Se le ve en acción en tantas movilizaciones de las últimas dos décadas, en encuentros inter-epistémicos, en mingas de pensamiento, cumbres de los pueblos, y en convergencias de todo tipo donde los protagonistas centrales son los conocimientos de las comunidades y los pueblos que resisten desde las lógicas de vida de sus propios mundos. Involucra a todos aquellos que se defienden del desarrollo extractivista porque saben muy bien que “para que el desarrollo entre, tiene que salir la gente”. Son los que luchan, como sostienen los zapatistas, por un mundo donde quepan muchos mundos. Aquellos “que ya se cansaron de no ser y están abriendo el camino” (M. Rozental), de los sujetos de la digna rabia, de todas y todos los que luchan por un lugar digno para los pueblos del color de la Tierra.
A nivel teórico, el autonomismo se relaciona con una gran variedad de
tendencias, desde el pensamiento decolonial y los estudios subalternos y
postcoloniales hasta las epistemologías del sur y la ecología política,
entre otros.
Tiene un parentesco claro con nociones tales como la descolonización del
saber, la justicia cognitiva y la inter-culturalidad.
Pero
su peso teórico–político gravita en torno a tres grandes conceptos:
autonomía, comunalidad y territorialidad,
sólo el primero de los cuales tiene alguna genealogía en las izquierdas,
especialmente en el anarquismo. El autonomismo tiene su razón de ser en
la profundización de la ocupación ontológica de los territorios y los
mundos-vida de los pueblos-territorio por los extractivismos de todo
tipo y por la globalización neoliberal. Esta ocupación es realizada por
un mundo hecho de un mundo (capitalista, secular, liberal, moderno,
patriarcal), que se arroga para
si el derecho de ser ‘el Mundo’, y que rehúsa relacionarse con todos
esos otros mundos que se movilizan cada vez con mayor claridad
conceptual y fuerza política en defensa de sus modelos de vida
diferentes. El autonomismo nos habla de sociedades en movimiento,
más que de movimientos sociales (R. Zibechi, refiriéndose a la ola de
insurrecciones indígeno-populares que llevaran al poder a Evo Morales),
y podríamos hablar con mayor pertinencia aun de mundos en movimiento,
porque aquello que emerge son verdaderos mundos relacionales, donde
prima lo comunal sobre lo individual, la conexión con la Tierra sobre la
separación entre humanos y no-humanos, y el buen vivir sobre la
economía.
En
el lenguaje de la ‘ontología política’, podemos decir que muchas luchas
étnico-territoriales pueden ser vistas como luchas ontológicas – por la
defensa de otros modelos de vida. Interrumpen el proyecto globalizador
de crear un mundo hecho de un solo mundo. Dichas luchas son cruciales
para las transiciones ecológicas y culturales hacia un mundo en el que
quepan muchos mundos (el pluriverso). Constituyen la avanzada de la
búsqueda de modelos alternativos de vida, economía, y sociedad.
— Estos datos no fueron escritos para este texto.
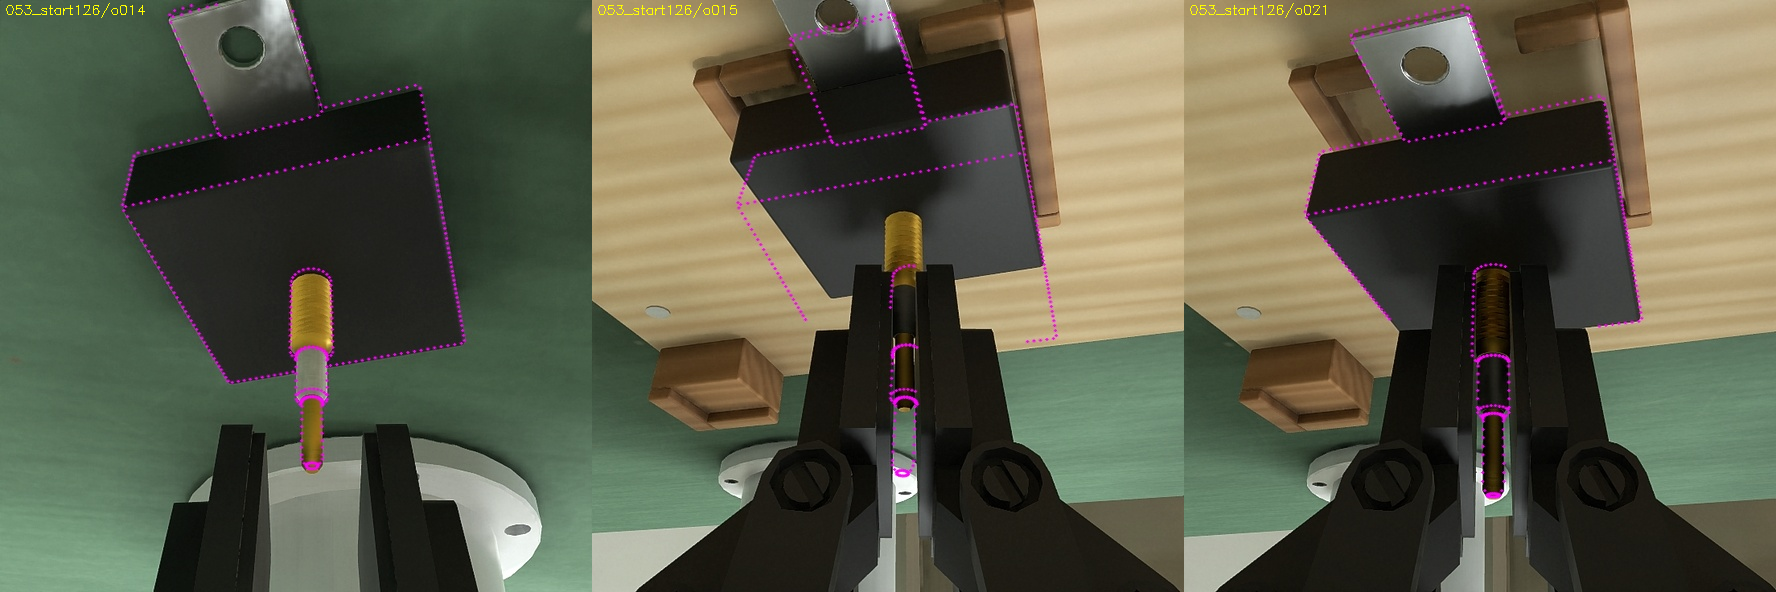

Son luchas que enfrentan ‘entramados comunitarios’ y ‘coaliciones de
corporaciones transnacionales’
(Raquel Gutiérrez A.), buscando la reorganización de la sociedad sobre
la base de autonomías locales y regionales; la autogestión de la
economía bajo principios comunales, aun si articuladas con el mercado; y
una relación con el Estado pero solamente para neutralizar en lo posible
la racionalidad del estado. En resumen, son luchas que buscan
organizarse como los poderes de una sociedad otra, no-liberal,
no-estatal y no-capitalista.
La autonomía es de esta forma una práctica teórico-política de los movimientos étnico-territoriales – pensarse de adentro hacia afuera, como dicen algunas líderes afrodescendientes en Colombia, o cambiando las tradiciones tradicionalmente y cambiando la forma de cambiar, como dicen en Oaxaca. “La clave de la autonomía es que un sistema vivo encuentra su camino hacia el momento siguiente actuando adecuadamente a partir de sus propios recursos”, nos dice el biólogo Francisco Varela, definición que aplica a las comunidades. Implica la defensa de algunas prácticas así como la transformación e invención de otras. Podemos decir que en su mejor acepción la autonomía es una teoría y práctica de la inter-existencia, una herramienta de diseño para el pluriverso.
El
objetivo de la autonomía es la realización de lo comunal, entendida como
la creación de las condiciones para la autocreación continua de las
comunidades (su autopoiesis) y para su acoplamiento estructural exitoso
con sus entornos cada vez más globalizados. Las nociones de comunidad
están reapareciendo en diversos espacios epistémico-políticos,
incluyendo las movilizaciones de indígenas, afrodescendientes y
campesinos, sobre todo en México, Bolivia, Colombia, Ecuador y Perú.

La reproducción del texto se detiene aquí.